Modern GPU marketing is full of acronyms. Ray tracing, DLSS, FSR, XeSS — each promises better visuals or performance. Here's what they actually do and whether they matter for your setup.
Ray Tracing: Real Lighting at a Cost
Ray tracing simulates light physically — reflections, shadows, and ambient occlusion are calculated by tracing individual light rays through the scene. The result is genuinely more realistic lighting, particularly in reflective surfaces and indirect illumination. The cost is significant: enabling ray tracing in Cyberpunk 2077 can drop frame rates by 40–60% depending on quality level. NVIDIA RT cores (RTX series) and AMD's ray accelerators handle this in hardware; software ray tracing is too slow for real-time use.
For competitive gaming (CS2, Valorant, Warzone), disable ray tracing — it gives no gameplay advantage and costs frame rate. For cinematic single-player games (Cyberpunk, Spider-Man), it's worth it with a powerful GPU (RTX 4070+).

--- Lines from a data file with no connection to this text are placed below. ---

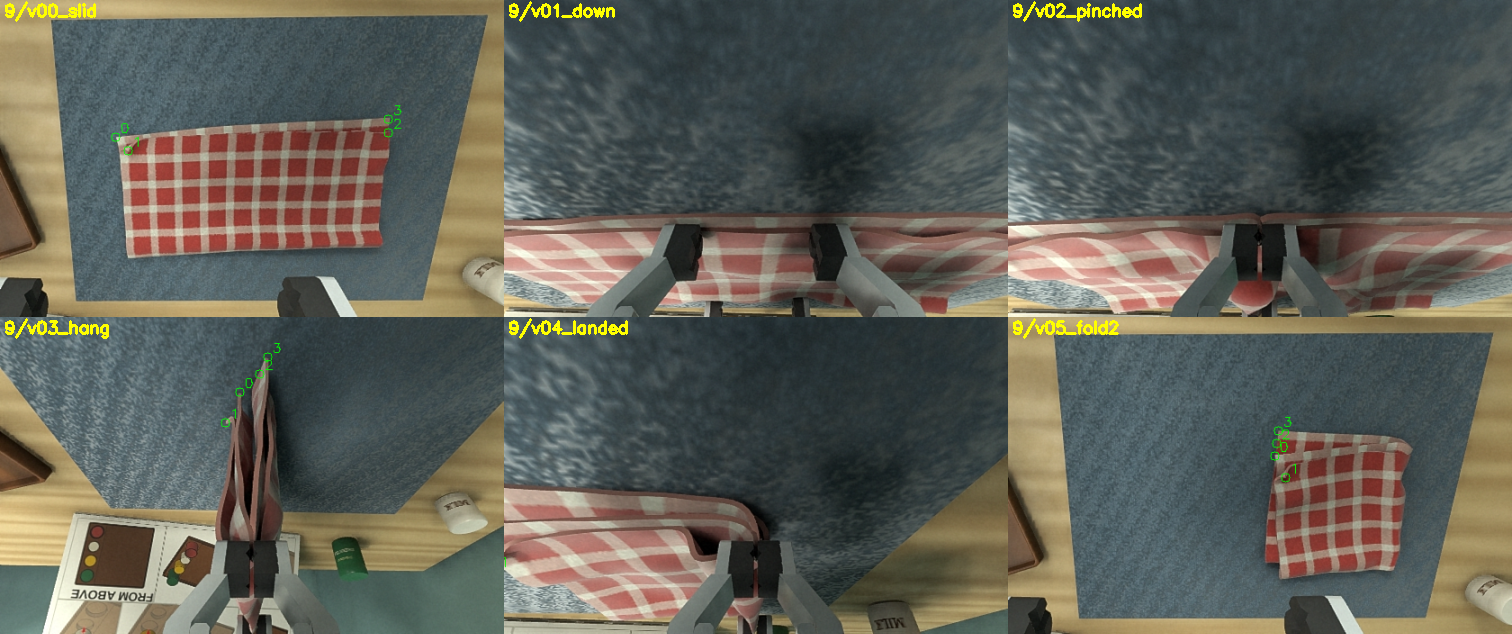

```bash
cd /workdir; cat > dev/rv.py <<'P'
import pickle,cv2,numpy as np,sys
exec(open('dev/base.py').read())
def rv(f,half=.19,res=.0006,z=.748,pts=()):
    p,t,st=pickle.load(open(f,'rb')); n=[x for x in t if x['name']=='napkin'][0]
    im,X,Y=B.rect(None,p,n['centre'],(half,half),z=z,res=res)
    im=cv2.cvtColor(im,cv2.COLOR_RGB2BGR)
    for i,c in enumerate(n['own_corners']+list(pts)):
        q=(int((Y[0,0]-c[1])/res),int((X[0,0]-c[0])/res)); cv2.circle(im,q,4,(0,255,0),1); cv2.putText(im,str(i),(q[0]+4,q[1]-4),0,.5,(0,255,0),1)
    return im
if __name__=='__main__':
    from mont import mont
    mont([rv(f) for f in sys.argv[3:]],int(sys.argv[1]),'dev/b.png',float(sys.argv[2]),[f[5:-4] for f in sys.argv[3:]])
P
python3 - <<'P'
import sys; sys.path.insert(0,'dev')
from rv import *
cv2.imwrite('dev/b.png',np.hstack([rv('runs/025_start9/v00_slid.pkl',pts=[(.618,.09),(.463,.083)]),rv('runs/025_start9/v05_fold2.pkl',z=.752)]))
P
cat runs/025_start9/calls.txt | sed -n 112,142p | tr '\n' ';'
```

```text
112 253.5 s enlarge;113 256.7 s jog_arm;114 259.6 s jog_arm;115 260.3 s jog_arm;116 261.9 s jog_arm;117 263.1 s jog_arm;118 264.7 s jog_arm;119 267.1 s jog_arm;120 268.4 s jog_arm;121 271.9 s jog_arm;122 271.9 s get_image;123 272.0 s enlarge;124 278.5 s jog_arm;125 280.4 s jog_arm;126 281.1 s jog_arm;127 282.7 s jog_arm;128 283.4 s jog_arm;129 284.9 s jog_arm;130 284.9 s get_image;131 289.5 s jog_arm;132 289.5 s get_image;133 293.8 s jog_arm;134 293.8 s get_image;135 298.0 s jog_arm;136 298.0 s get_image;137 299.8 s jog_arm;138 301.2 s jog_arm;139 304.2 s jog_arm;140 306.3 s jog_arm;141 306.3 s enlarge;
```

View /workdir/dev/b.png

DLSS: AI Upscaling from NVIDIA
Deep Learning Super Sampling renders the game at a lower internal resolution (e.g., 1080p) and uses a trained neural network to upscale the output to your display resolution (e.g., 1440p or 4K). DLSS Quality mode is indistinguishable from native resolution to most players while recovering 30–50% frame rate. It requires an RTX GPU (Tensor cores). DLSS 3 and DLSS 4 add Frame Generation — fabricating intermediate frames — which further boosts apparent frame rates.
FSR: AMD's Open Alternative
FidelityFX Super Resolution is AMD's upscaling technology, but unlike DLSS, it runs on any GPU (NVIDIA, AMD, Intel). FSR 3 with Frame Generation requires newer AMD GPUs. FSR Quality mode is competitive with DLSS on supported titles. If you have an AMD GPU or an older NVIDIA card, FSR is your upscaling option.
The Practical Recommendation
RTX 4060 or better: enable DLSS, consider ray tracing at Quality preset. RX 7600 or older NVIDIA: use FSR Quality. Any GPU: if frame rate is your priority, disable both and run native resolution at lower quality settings.